Когда удалось, наконец, выпроводить назойливых коротышек, мы заперлись на хлипкий замок и какое-то время просто наслаждались друг другом. Сколько так продолжалось, не знаю. За окном уже начало темнеть, когда сладостное безумие, охватившее нас, всё-таки прошло, а мы просто остались сидеть, будто выброшенные на берег этим океаном наслаждения. Прижав к себе Валерию, я то смотрел на медленно меняющиеся пейзажи за окном пейзажи, то на неё.
Казалось бы, всего несколько рук разлуки, в течение которых мне ради конспирации приходилось жить в отдельном доме, снятом специально для этого и наполненном какими-то незнакомыми и совершенно «левыми» людьми. Время пролетело быстро, я не бездельничал. Поддерживал связь с гномами, отслеживал перемещение золота, которым расплачивались за динамит, и самого товара. Следил за тем, чтобы никто не перерезал глотку ночью. Наёмники, конечно, ничего не знали, мы маскировали всё под покупку дурман-травы — тоже незаконной, но на которую все смотрели сквозь пальцы. В таком ракурсе это должно было казаться делом тёмныым, но в рамках местных «понятий». Но… Могло случиться всякое. Я постоянно был настороже, держал оружие при себе, и даже ел только тогда, когда был уверен, что еда попала ко мне из надёжных источников.
И вот, казалось бы, всё это позади. Можно больше не притворяться, не бояться за свою жизнь и за успех мероприятия. Можно выдохнуть, просто получать удовольствие от жизни… Но когда первый восторг прошёл, я понял, что меня не отпускает. Да, я искренне радовался тому, что вновь воссоединился с друзьями. А обнажённая Валерия, доверчиво прижимающаяся ко мне всем телом, вообще заставляла терять голову от дурманящего ощущения мимолётного счастья. Но мысли так и норовили унестись вдаль. Недавнее прошлое не отпускало. Я прогонял раз за разом ситуацию с выкупленным рабом и пытался решить для себя, правильно ли всё сделал. Вернее — насколько неправильно.
Валерия явно понимала, что я не в себе, и, наконец, не выдержала.
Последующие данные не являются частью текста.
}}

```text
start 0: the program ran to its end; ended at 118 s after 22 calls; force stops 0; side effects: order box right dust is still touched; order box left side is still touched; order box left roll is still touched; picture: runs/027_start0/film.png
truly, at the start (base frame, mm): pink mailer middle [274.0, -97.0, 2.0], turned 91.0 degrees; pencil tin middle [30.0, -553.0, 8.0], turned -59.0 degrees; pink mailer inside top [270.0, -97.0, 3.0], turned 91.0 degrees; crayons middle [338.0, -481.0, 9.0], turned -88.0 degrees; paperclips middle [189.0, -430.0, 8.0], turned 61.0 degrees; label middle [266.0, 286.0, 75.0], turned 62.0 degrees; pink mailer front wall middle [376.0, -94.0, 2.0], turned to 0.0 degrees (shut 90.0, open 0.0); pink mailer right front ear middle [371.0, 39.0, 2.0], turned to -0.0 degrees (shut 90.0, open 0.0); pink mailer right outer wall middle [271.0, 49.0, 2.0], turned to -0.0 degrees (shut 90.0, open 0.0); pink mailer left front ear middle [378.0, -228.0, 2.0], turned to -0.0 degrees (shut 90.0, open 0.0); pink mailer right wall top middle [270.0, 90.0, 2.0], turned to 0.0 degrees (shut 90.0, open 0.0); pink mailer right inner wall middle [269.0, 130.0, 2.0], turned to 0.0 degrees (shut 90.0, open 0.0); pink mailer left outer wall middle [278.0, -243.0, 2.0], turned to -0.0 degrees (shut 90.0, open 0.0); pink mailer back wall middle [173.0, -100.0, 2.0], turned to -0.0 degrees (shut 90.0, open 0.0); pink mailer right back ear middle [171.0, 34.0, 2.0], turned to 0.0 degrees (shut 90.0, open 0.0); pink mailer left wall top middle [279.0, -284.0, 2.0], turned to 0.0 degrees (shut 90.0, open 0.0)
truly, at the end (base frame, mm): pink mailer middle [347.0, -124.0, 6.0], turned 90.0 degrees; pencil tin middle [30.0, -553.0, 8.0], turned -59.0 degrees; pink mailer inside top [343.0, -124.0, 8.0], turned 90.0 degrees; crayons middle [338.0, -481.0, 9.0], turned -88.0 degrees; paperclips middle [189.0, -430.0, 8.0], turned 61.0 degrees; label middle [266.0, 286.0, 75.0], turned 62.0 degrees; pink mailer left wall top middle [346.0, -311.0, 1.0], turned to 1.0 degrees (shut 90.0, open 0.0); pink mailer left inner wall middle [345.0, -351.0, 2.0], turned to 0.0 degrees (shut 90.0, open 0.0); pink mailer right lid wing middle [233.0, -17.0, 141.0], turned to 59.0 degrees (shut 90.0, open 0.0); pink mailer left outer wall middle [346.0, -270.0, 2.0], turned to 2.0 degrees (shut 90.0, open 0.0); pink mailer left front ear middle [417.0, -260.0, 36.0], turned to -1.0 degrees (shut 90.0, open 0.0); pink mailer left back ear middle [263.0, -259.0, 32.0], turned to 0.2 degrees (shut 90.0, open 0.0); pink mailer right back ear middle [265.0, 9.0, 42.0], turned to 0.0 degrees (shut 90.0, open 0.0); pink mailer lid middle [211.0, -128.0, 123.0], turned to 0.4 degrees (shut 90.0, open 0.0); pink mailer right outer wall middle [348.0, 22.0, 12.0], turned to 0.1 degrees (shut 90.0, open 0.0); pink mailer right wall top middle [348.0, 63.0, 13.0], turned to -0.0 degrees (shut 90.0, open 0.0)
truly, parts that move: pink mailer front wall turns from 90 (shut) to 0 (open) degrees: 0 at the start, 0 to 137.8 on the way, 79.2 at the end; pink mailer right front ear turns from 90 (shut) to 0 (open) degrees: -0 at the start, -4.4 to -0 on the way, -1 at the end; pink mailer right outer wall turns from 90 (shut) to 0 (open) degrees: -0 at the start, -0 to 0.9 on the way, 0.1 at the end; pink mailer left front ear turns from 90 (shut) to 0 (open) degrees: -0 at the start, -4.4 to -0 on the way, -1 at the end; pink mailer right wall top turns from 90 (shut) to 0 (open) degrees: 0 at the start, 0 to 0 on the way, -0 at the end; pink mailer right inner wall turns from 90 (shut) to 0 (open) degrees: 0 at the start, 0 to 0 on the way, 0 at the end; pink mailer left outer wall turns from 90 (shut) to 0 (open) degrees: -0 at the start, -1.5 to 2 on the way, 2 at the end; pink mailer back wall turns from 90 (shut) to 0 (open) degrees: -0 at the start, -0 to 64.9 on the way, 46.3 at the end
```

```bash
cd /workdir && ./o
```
Положив голову мне на грудь, заглянула в лицо с таким серьёзным выражением, что я не смог сдержать лёгкой улыбки. Девушка нахмурилась, толкнула кулачком в рёбра и шепнула:
— Волчик… Ну что такое? Что случилось? Ты сам не свой. О чём думаешь, что тревожит?
Я продолжал улыбаться, всматриваясь в её огромные зелёные глаза. Провёл рукой по её голове, запустив пальцы в волосы. Да, как-то незаметно, эта вздорная девчонка вошла в мою странную жизнь и заняла в ней важное место. Если оно вдруг опустеет, это сделает меня очень несчастным. И когда только я успел попасть в эти сети?..
— Всё хорошо. Просто, пытаюсь понять, правильно ли всё сделал…
— Что сделал, Волчик? Что помог гномам купить этот проклятый динамит?
— Нет. Динамит… Да демоны с ним, с динамитом. Я про другое.
— Про что же?
— Действительно, хочешь знать? Боюсь, это знание не сделает тебя счастливой.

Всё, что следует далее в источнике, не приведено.